Observers say the addition of anions to the mix of known molecules in space will alter the field of interstellar chemistry. "I would say this is the most important observation since the first detection of positive ions in such clouds," says John P. Maier, a chemistry professor at the University of Basel, in Switzerland, who has studied the spectra of C6H species.
"It's definitely a significant contribution, because it's likely to open up a new subgroup of observable species," says David E. Woon, an astrochemist at the University of Illinois, Urbana-Champaign.
During the past few decades, astronomers have discovered more and more complex molecules in the cold reaches of space. But until now, the discoveries have been limited to 130 neutral molecules and 14 cations.
The idea that anions might exist in space is not new. Back in 1940, German-American astronomer Rupert Wildt showed that the sun's opacity is due to H-. But save for possible sightings of OCN- in interstellar ice grains, no other astronomical anion has been detected.

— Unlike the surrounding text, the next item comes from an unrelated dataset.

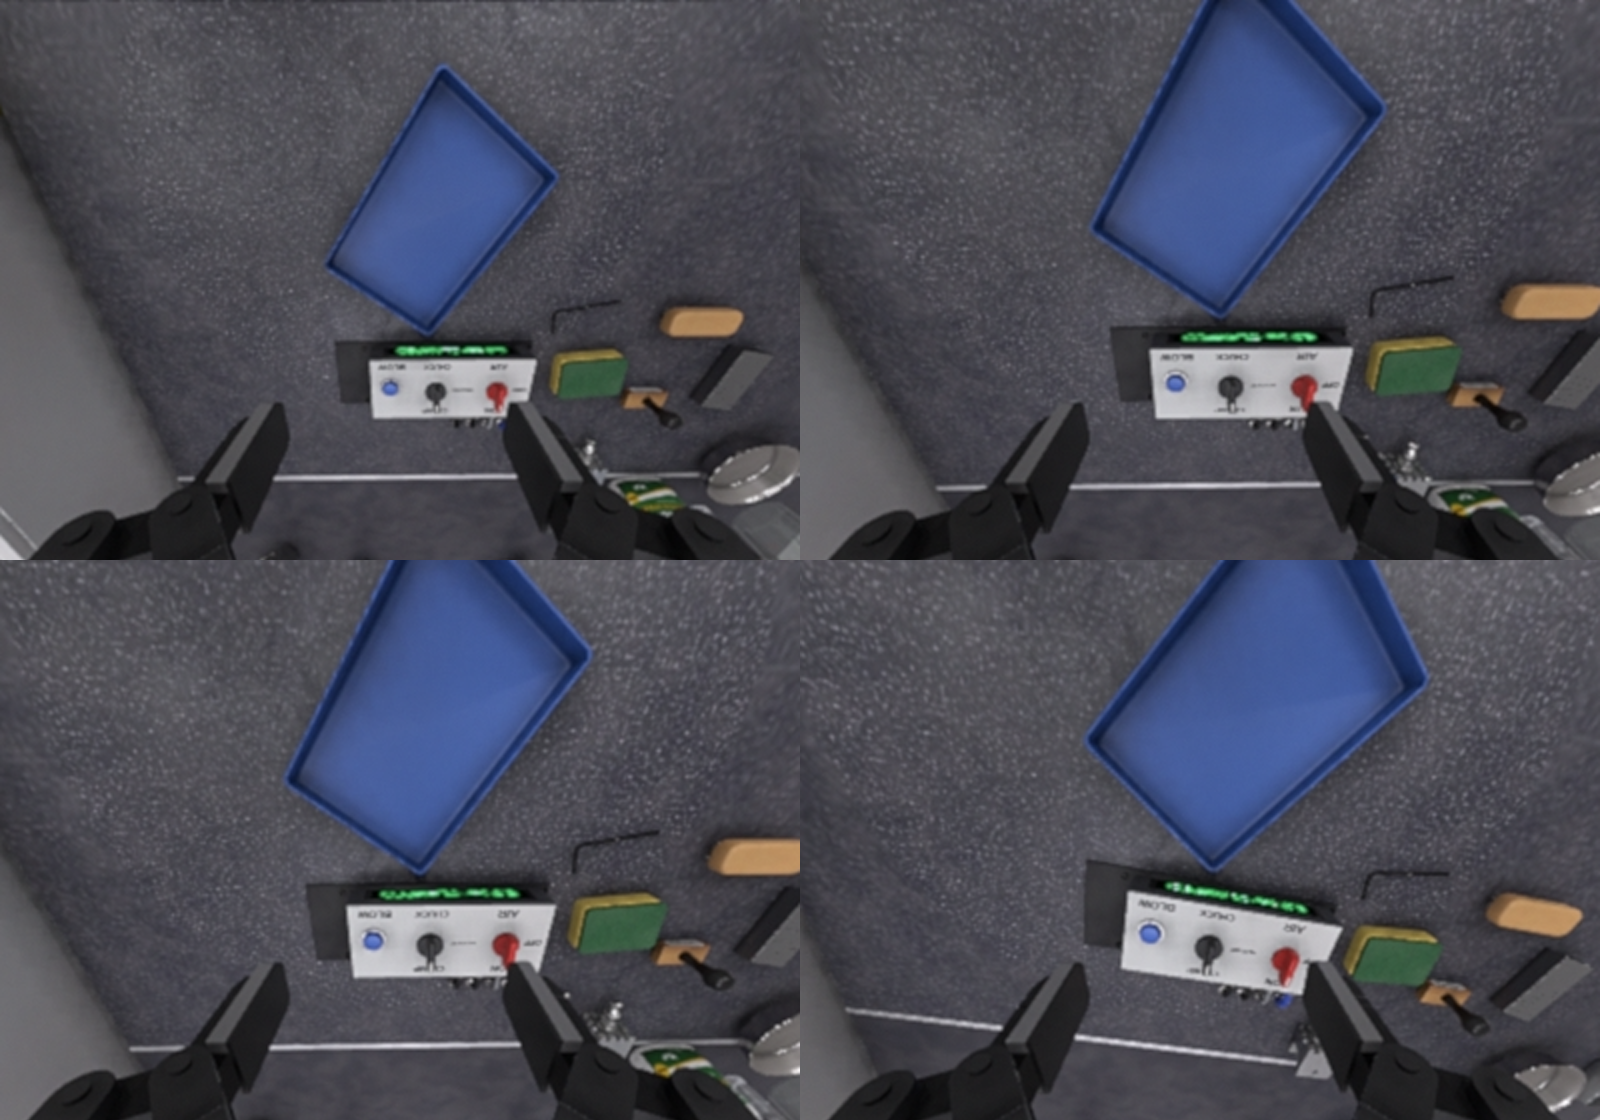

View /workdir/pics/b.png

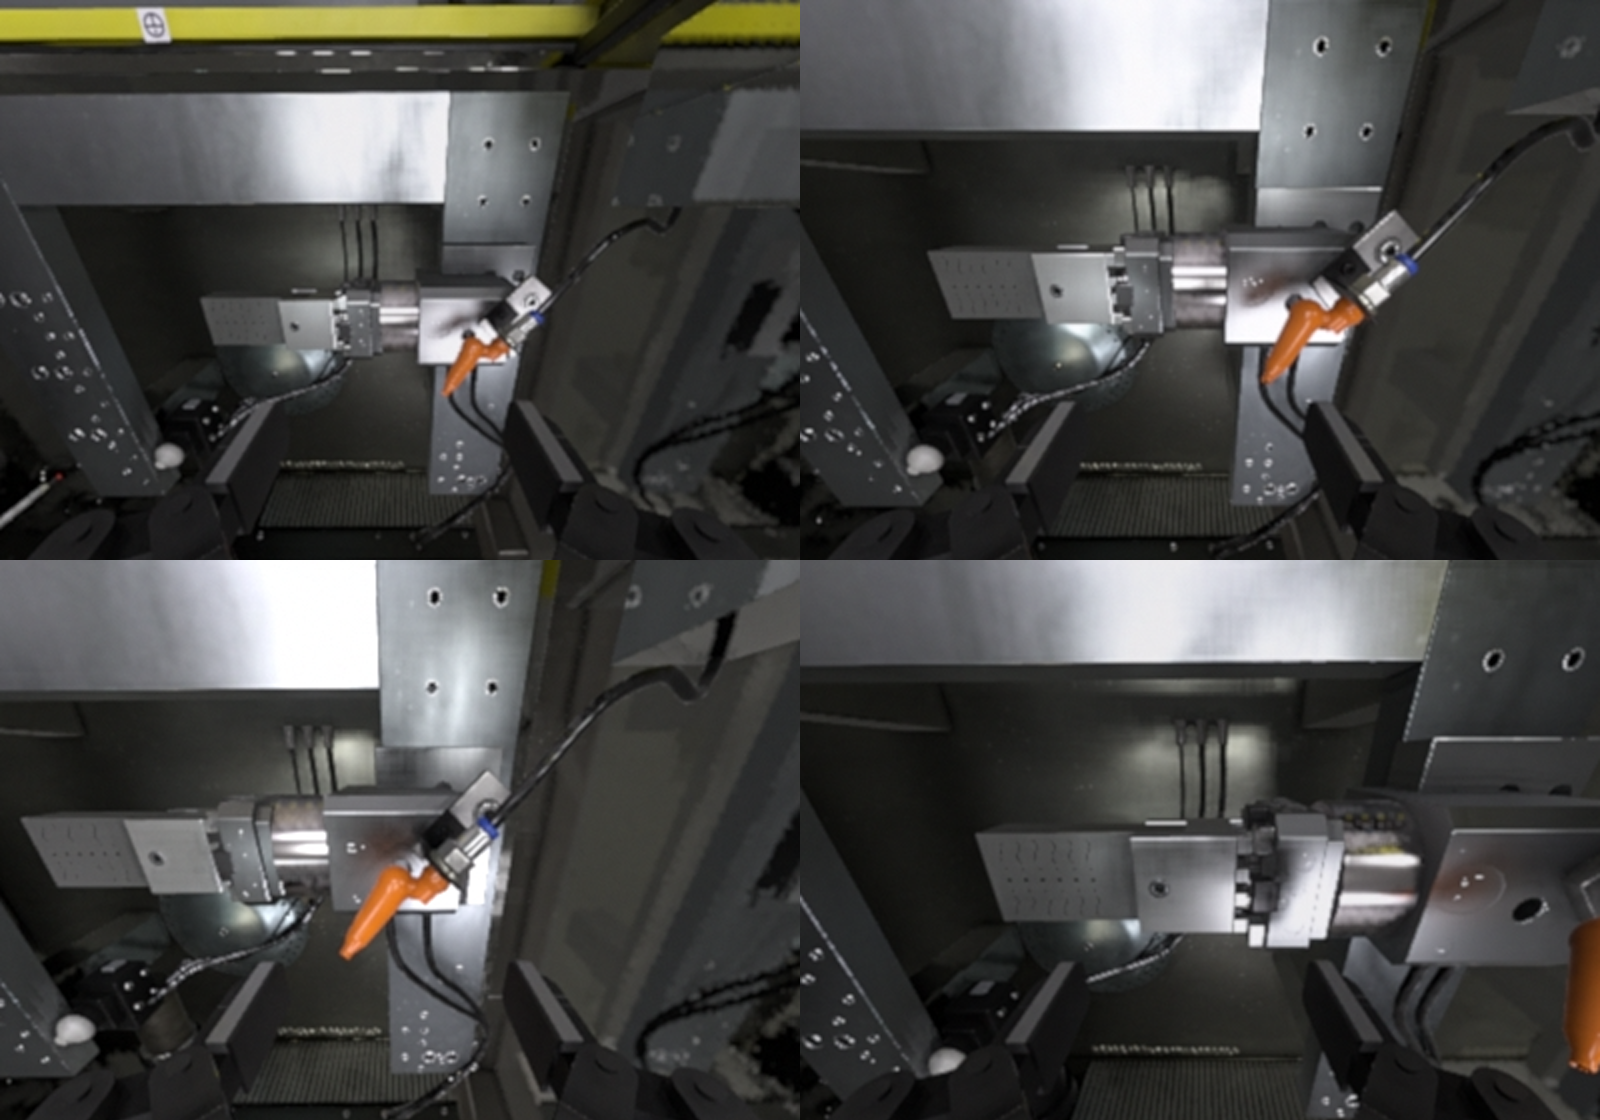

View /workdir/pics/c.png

The Harvard-Smithsonian team's search began with the 10-year-old collection of mystery spectral lines, designated B1377 by its discoverers, Kentarou Kawaguchi and colleagues at Okayama University, in Japan. The rotational spectrum of B1377 is very similar to that of the neutral C6H, which is plentiful in some molecular clouds. It was therefore considered possible that the molecule that generated the B1377 lines was close in structure and composition to C6H. Previous theoretical work also had suggested that C6H- might be the mystery molecule, but no laboratory spectra were available to confirm that.
The Harvard-Smithsonian scientists first studied two astronomical sources-a dense molecular cloud and a gaseous envelope around a carbon star. They then determined the rotational spectrum of C6H- in the lab and found that it matched the astronomical spectra.
The results suggest a new strategy for finding other anions, the researchers point out: Determine spectra for large anions in the lab, and look for those anions in densely populated molecular sources. In fact, Thaddeus says, since their discovery of C6H-, the group also has identified C8H- and C4H- in the lab, and astronomical searches are now under way.
Robert J. McMahon, a chemistry professor at the University of Wisconsin, Madison, who has collaborated previously with the Harvard-Smithsonian team, tells C&EN that the observation of C6H- in space "reinforces just how little we truly know about the chemistry of interstellar and circumstellar environments."